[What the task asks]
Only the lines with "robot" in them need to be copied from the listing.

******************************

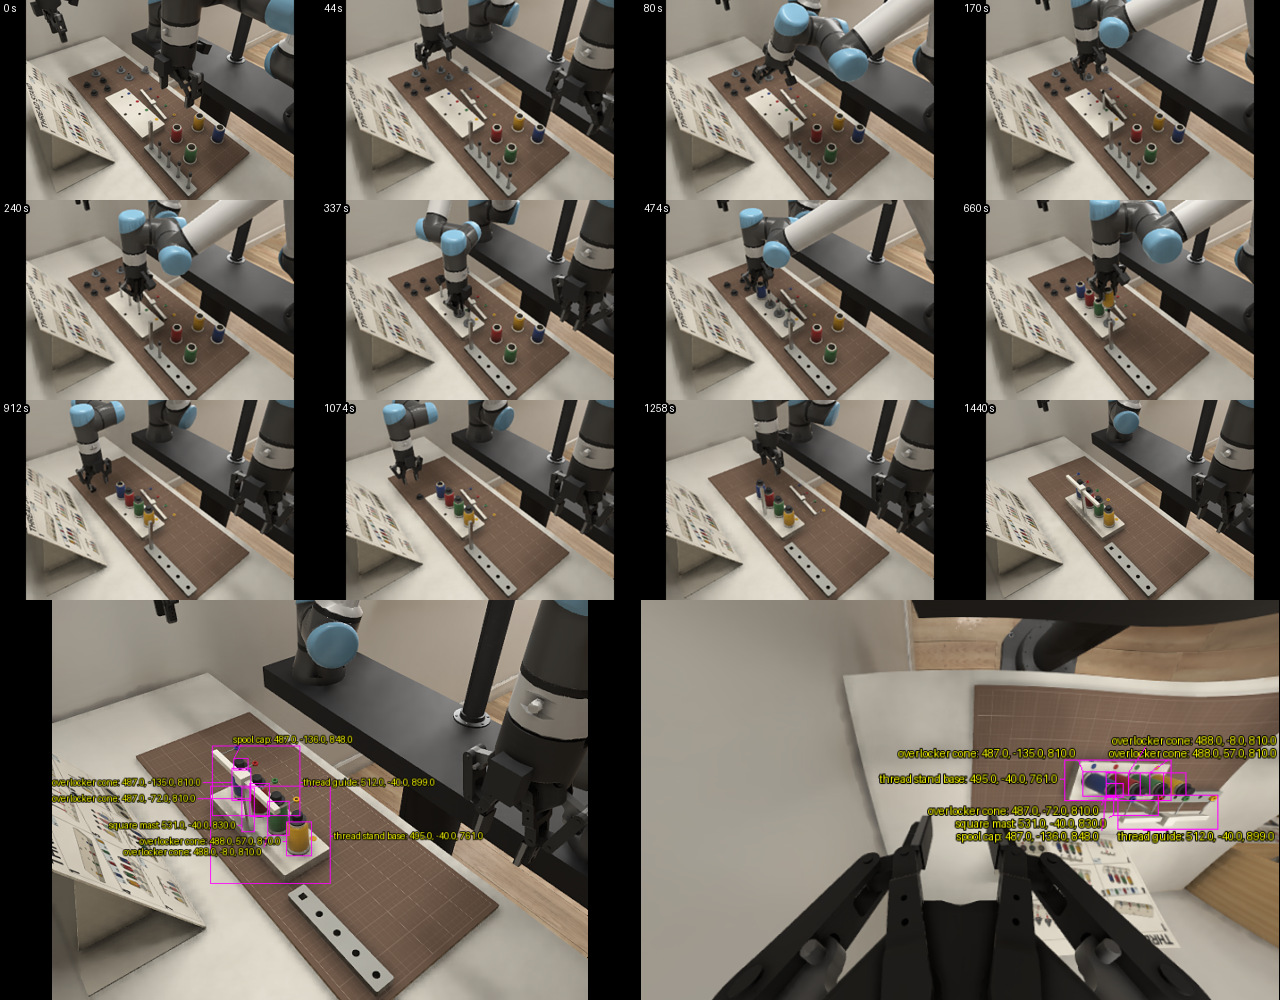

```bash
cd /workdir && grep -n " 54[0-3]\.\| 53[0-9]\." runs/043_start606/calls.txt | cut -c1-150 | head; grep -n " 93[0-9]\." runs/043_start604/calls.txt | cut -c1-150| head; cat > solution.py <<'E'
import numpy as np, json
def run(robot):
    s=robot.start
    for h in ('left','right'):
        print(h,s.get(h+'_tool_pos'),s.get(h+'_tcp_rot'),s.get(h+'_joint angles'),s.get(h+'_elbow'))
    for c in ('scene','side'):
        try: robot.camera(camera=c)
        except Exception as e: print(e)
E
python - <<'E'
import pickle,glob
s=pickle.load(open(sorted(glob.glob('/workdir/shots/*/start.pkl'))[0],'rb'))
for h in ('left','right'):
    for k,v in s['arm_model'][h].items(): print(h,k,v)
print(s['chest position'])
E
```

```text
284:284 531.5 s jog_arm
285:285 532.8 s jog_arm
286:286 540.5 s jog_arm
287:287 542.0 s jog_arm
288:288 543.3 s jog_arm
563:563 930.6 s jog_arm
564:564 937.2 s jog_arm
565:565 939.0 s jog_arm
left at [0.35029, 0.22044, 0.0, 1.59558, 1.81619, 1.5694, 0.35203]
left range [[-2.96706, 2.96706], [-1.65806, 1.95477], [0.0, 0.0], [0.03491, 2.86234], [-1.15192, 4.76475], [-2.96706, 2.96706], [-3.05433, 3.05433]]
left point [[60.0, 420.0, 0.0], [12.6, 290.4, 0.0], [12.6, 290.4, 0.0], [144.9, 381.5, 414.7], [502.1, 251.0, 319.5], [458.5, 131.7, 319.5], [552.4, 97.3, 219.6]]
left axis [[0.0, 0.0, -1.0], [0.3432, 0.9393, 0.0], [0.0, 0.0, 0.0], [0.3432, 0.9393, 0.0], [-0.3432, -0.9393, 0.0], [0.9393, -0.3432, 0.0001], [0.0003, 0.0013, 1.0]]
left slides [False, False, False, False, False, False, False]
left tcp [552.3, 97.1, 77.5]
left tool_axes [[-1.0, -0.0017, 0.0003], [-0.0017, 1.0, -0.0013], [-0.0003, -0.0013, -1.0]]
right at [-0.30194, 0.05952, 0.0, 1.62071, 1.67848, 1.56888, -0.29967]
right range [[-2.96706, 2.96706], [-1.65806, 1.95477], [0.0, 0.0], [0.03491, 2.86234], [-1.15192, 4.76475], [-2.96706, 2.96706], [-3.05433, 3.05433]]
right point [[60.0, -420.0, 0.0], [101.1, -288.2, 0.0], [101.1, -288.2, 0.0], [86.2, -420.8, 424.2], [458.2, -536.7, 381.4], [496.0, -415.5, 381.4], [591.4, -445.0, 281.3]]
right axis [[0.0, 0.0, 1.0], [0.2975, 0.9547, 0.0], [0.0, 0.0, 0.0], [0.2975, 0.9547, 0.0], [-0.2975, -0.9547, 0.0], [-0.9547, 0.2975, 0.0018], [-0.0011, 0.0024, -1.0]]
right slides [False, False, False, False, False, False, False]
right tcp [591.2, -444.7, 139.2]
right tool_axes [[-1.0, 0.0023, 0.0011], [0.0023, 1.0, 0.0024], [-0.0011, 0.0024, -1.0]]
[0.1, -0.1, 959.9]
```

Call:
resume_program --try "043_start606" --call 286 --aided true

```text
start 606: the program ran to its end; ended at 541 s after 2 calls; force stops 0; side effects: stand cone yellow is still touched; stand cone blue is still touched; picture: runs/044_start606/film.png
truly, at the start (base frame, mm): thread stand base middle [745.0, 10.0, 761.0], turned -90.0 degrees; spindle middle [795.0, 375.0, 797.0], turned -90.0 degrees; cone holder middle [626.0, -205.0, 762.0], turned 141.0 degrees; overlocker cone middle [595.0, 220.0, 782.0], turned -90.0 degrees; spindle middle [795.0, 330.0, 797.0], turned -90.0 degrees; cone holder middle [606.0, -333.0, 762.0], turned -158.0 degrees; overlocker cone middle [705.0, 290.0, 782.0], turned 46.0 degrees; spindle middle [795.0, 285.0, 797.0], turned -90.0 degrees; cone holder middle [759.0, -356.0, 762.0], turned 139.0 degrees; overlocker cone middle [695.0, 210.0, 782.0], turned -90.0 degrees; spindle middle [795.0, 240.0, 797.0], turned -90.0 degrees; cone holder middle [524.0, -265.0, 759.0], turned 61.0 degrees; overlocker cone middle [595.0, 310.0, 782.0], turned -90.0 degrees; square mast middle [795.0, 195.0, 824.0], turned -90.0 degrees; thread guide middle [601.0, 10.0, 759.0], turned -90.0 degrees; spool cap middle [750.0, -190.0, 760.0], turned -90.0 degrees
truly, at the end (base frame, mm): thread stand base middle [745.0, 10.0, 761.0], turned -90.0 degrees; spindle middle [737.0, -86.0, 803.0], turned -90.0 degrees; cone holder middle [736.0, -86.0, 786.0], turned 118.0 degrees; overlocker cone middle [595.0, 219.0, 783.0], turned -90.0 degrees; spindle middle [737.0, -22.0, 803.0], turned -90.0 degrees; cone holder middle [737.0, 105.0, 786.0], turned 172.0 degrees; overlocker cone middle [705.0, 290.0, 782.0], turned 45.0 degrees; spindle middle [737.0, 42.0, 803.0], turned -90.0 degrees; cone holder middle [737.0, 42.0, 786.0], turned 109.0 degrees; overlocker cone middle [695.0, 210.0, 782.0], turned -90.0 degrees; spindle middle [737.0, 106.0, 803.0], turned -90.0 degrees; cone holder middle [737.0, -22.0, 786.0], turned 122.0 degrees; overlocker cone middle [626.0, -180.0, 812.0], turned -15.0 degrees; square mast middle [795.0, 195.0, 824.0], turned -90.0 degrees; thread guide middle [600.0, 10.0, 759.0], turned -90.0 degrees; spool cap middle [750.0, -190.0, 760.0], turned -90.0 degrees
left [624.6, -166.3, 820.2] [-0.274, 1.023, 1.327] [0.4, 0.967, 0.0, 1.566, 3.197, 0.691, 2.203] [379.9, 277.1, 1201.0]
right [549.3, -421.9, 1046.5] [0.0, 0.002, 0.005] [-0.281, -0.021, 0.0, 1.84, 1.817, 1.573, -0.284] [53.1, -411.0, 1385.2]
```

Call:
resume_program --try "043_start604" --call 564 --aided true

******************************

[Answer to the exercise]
def run(robot):
    s=robot.start
        try: robot.camera(camera=c)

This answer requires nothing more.